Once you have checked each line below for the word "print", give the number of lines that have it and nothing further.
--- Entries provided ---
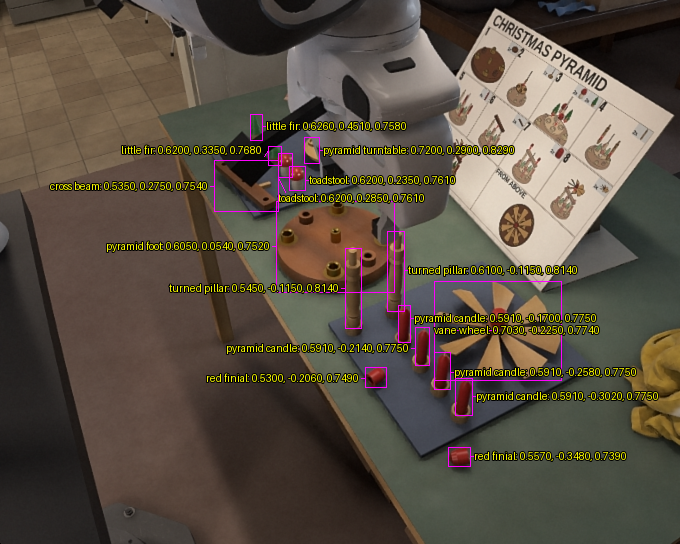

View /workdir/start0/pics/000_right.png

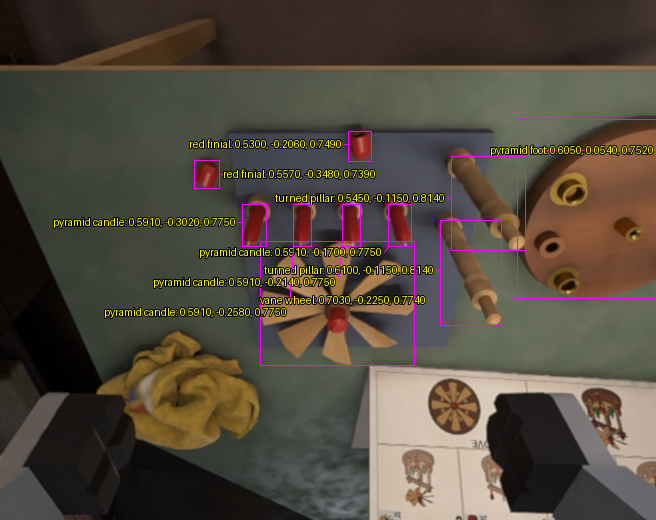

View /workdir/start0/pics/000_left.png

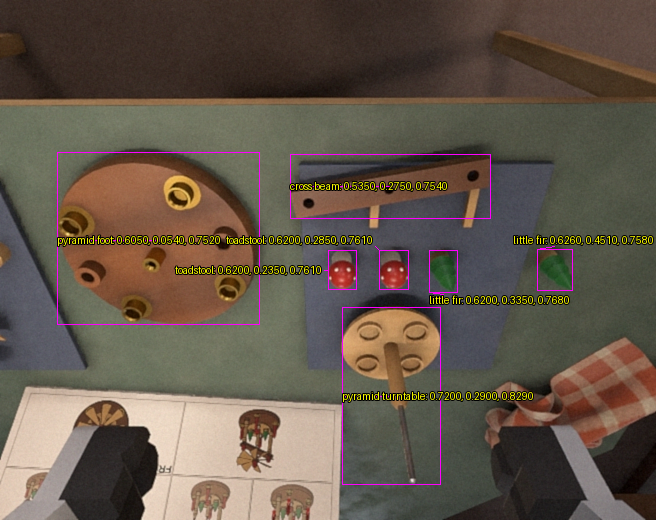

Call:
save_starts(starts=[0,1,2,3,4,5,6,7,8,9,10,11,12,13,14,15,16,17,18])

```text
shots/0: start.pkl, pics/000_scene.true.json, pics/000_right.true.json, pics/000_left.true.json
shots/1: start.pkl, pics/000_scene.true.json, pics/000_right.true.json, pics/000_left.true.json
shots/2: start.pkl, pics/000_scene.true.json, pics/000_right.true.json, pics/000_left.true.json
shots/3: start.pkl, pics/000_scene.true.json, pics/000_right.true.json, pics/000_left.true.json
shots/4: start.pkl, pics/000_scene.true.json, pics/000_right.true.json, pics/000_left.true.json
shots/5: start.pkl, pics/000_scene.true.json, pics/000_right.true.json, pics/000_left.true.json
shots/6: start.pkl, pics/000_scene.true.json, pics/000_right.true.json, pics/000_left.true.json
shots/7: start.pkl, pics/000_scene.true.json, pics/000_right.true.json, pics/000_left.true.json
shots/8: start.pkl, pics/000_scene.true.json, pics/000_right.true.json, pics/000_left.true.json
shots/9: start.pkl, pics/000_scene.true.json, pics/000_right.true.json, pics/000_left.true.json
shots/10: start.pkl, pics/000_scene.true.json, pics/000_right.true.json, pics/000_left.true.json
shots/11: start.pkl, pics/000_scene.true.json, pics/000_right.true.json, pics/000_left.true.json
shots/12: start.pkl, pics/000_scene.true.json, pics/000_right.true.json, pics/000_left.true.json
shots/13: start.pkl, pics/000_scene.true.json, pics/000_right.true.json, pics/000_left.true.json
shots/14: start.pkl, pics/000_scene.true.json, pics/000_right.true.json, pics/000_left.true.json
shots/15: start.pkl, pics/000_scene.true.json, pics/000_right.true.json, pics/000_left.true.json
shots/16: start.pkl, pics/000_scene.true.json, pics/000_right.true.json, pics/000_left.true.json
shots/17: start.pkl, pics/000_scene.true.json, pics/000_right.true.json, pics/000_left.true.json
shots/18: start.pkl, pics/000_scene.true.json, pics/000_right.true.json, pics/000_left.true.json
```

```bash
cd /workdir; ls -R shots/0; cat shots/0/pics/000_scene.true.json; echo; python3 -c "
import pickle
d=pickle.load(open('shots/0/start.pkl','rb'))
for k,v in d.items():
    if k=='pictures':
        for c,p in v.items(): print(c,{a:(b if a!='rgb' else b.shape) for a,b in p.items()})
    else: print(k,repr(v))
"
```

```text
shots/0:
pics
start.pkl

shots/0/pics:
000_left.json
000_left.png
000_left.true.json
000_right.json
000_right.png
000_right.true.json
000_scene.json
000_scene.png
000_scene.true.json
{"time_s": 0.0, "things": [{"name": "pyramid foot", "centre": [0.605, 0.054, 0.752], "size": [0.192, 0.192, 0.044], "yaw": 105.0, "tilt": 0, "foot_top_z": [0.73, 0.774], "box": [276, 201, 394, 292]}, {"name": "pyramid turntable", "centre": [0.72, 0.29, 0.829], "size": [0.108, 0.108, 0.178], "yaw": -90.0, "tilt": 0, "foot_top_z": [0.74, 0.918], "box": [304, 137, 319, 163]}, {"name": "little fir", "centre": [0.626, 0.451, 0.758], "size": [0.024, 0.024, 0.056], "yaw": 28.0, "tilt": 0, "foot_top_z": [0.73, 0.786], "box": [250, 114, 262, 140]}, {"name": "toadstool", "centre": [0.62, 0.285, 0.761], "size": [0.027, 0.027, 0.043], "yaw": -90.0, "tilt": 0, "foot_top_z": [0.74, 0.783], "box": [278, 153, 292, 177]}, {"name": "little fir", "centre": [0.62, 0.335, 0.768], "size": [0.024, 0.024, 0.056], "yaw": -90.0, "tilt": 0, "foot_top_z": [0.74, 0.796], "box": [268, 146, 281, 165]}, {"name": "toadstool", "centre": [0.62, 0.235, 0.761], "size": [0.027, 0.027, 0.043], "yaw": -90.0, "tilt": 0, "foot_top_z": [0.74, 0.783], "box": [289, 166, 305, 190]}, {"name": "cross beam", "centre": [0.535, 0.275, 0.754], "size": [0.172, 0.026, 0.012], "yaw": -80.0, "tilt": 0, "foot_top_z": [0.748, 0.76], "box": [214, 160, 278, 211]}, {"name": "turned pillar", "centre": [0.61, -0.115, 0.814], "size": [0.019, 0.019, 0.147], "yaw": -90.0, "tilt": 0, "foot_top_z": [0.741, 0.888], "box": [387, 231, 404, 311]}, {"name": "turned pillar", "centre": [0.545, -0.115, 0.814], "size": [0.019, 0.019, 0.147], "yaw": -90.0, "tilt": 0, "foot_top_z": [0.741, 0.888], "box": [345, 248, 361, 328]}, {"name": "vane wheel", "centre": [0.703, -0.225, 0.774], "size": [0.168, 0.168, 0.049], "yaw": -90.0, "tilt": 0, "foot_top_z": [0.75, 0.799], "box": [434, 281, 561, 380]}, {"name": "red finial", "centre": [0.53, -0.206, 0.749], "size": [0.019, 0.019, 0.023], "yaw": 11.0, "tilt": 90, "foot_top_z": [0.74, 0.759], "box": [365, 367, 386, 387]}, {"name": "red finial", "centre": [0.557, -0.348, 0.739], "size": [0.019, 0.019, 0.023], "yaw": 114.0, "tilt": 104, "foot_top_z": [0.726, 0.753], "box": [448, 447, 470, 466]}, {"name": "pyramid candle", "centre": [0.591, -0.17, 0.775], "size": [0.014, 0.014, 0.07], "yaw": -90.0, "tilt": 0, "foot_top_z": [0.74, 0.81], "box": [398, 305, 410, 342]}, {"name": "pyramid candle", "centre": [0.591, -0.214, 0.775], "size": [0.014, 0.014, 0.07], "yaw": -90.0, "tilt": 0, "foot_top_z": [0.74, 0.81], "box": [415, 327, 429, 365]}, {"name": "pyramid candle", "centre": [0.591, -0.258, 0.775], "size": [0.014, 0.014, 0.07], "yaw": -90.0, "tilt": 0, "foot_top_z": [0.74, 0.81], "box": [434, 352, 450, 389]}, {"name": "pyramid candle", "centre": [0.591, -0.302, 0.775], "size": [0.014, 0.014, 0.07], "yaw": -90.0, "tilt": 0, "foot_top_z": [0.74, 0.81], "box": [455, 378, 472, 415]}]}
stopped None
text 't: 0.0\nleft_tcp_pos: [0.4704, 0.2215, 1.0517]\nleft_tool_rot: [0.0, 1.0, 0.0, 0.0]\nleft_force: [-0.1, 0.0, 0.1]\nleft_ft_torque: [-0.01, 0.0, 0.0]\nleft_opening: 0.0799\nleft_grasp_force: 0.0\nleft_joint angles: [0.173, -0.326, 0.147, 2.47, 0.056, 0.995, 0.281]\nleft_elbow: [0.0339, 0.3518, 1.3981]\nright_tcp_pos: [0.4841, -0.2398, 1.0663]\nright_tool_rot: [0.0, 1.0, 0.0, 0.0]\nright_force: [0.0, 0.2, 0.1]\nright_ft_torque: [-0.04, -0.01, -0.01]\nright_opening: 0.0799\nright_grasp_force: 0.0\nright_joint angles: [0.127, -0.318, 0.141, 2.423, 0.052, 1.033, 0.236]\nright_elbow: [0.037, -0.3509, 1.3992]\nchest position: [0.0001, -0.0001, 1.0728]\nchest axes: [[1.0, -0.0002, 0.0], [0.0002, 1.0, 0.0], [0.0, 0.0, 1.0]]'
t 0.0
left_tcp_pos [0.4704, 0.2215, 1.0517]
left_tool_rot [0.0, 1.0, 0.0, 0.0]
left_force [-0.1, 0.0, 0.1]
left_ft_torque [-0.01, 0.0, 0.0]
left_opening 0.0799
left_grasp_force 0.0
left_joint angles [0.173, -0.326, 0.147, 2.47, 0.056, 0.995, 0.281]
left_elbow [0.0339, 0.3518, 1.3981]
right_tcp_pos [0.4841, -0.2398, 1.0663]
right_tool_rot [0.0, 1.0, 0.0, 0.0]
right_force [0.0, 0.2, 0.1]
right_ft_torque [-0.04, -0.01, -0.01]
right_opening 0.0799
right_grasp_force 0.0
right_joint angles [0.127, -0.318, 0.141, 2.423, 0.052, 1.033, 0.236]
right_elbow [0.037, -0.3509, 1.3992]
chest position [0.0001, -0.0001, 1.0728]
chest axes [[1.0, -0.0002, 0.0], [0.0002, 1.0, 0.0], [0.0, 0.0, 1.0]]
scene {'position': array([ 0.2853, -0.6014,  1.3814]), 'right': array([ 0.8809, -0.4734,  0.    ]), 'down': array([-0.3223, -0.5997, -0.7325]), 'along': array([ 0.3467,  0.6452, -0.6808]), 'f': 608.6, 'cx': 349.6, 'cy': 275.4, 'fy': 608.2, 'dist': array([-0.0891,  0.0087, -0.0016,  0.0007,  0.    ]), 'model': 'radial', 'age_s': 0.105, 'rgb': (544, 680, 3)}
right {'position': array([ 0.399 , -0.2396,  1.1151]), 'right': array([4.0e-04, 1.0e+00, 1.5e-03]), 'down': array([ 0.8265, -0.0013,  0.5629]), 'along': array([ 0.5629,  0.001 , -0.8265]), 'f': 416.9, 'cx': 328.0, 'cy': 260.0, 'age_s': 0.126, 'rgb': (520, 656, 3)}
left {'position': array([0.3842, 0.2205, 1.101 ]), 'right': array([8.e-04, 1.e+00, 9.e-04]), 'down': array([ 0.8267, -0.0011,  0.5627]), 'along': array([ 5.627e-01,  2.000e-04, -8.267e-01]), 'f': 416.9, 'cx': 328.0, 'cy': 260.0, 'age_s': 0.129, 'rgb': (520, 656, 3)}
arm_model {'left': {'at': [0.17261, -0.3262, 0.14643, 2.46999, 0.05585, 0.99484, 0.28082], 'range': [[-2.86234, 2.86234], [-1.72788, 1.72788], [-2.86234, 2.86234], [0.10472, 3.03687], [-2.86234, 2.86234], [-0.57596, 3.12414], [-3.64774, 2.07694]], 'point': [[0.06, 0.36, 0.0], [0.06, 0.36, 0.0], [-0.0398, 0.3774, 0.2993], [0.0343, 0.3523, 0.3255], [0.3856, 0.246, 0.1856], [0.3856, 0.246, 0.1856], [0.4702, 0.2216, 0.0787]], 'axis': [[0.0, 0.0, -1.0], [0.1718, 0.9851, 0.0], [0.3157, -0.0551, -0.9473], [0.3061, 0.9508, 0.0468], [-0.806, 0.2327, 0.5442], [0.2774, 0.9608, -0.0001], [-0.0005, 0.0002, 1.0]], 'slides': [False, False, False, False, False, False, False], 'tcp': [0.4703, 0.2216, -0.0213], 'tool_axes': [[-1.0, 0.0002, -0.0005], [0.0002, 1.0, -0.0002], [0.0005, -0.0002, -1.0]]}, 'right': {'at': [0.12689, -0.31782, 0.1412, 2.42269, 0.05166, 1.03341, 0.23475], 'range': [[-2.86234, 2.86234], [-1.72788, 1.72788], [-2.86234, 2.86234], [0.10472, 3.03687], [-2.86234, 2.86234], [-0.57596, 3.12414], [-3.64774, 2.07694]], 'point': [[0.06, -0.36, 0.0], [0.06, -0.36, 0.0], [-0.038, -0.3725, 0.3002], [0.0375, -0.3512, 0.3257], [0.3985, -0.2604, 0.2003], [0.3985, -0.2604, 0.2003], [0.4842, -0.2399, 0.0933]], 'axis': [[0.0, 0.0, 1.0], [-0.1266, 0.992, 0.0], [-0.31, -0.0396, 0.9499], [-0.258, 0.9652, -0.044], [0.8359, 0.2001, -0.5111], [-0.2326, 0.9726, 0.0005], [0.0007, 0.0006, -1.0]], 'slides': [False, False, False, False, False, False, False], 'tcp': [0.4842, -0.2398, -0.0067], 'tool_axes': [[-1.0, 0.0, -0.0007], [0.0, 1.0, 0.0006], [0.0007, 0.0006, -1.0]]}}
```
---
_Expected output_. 2